There is a fundamental difference between hiring an advisor, and hiring a salesperson. As while both have essential roles in the economy – sometimes we want the advice of a nutritionist about our red meat intake, and other times we simply want the butcher to sell us the best cut of meat – regulation has long recognized the importance of “truth in advertising” when it comes to those respective roles. Simply put, it’s important for advisors to communicate that they’re advisors and for salespeople to communicate that they’re salespeople (and not advisors), lest the consumer receive conflicted advice from a salesperson who isn’t actually trying to advise but simply wants to sell their product. Thus why nutritionists are subject to different rules than butchers, why doctors are regulated in a distinct manner from the drug industry, and why investment advisers are regulated in a different manner than brokers.
In fact, the entire genesis of the Investment Advisers Act – that forms the foundation for the fiduciary regulation of investment advice – was a stated intention by Congress to separate the “bona fide investment counselor” from the “tipsters and touts” looking to sell brokerage products under the guise of advice. Which, notably, didn’t mean limiting broker-dealers from engaging in the sales activities of brokering and dealing – which are foundational to the operation of the stock market and the function of capital formation in public markets – but instead was about separating the activities of advisors and brokers, by applying separate registration requirements for investment advisers, and higher (fiduciary) standards of conduct for those who registered as such.
To maintain this distinction, Congress also included in the Advisers Act under Section 208(c) a requirement that it wasn’t even permissible to use the “investment counselor” title, or to “represent as an investment counsel”, without actually being principally in the business of providing such advice services (and subject to the fiduciary standard that would apply to such advice). In other words, advisors weren’t permitted to advertise that they were advisors unless they agreed to be regulated as (fiduciary) advisors.

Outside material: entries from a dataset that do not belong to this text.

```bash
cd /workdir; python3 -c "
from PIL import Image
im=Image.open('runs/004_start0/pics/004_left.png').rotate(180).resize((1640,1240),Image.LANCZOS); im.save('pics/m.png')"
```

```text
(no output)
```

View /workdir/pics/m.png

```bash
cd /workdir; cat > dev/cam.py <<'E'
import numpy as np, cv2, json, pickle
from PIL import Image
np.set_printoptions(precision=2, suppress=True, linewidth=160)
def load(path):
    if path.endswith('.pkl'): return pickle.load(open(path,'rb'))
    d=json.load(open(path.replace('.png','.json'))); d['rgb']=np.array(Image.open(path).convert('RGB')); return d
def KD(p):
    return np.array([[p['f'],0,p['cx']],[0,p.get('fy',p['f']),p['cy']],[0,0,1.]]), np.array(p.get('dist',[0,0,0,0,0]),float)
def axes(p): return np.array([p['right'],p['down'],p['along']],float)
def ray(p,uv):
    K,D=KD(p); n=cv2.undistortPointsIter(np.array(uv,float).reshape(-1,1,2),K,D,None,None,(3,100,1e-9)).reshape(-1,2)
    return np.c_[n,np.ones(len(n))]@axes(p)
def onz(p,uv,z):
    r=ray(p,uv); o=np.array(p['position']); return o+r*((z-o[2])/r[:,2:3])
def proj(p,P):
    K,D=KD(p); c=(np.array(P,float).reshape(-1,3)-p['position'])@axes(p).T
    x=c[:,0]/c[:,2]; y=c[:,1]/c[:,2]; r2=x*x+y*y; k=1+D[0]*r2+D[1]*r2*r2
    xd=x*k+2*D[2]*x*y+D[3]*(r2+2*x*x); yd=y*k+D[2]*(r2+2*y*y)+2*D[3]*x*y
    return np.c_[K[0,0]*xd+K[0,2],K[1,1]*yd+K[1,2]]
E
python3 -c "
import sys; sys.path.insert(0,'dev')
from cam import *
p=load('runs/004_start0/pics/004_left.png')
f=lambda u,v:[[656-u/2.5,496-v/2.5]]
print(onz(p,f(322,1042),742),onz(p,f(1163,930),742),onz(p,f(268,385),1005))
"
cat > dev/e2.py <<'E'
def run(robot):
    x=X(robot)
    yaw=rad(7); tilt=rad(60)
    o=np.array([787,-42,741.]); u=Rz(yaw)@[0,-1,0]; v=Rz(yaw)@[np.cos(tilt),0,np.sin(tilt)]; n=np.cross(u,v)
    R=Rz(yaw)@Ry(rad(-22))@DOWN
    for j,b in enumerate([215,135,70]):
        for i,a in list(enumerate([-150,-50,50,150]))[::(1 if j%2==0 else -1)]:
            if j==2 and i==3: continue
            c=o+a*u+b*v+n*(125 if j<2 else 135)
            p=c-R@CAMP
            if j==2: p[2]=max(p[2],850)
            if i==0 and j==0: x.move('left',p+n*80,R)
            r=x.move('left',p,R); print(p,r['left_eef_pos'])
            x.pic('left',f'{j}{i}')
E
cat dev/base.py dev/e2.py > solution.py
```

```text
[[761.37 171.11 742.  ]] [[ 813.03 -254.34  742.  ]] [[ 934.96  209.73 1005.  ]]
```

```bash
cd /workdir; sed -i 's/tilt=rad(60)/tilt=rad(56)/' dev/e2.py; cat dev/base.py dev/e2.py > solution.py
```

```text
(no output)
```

Yet in the 80 years since, the titles used to convey advice services have changed substantially, from what was once a relatively ubiquitous title of “investment counselor” to the more modern versions “financial advisor” or “financial consultant” or “wealth manager”. Notably, though, Section 208(c) of the Advisers Act regulates not just the title of “investment counselor”, but also the function of providing “investment counsel” services… which is just as relevant today as it was 80 years ago. Even though, in practice, the SEC does not regulate “financial advisor” titles today the way it regulated “investment counselor” decades ago.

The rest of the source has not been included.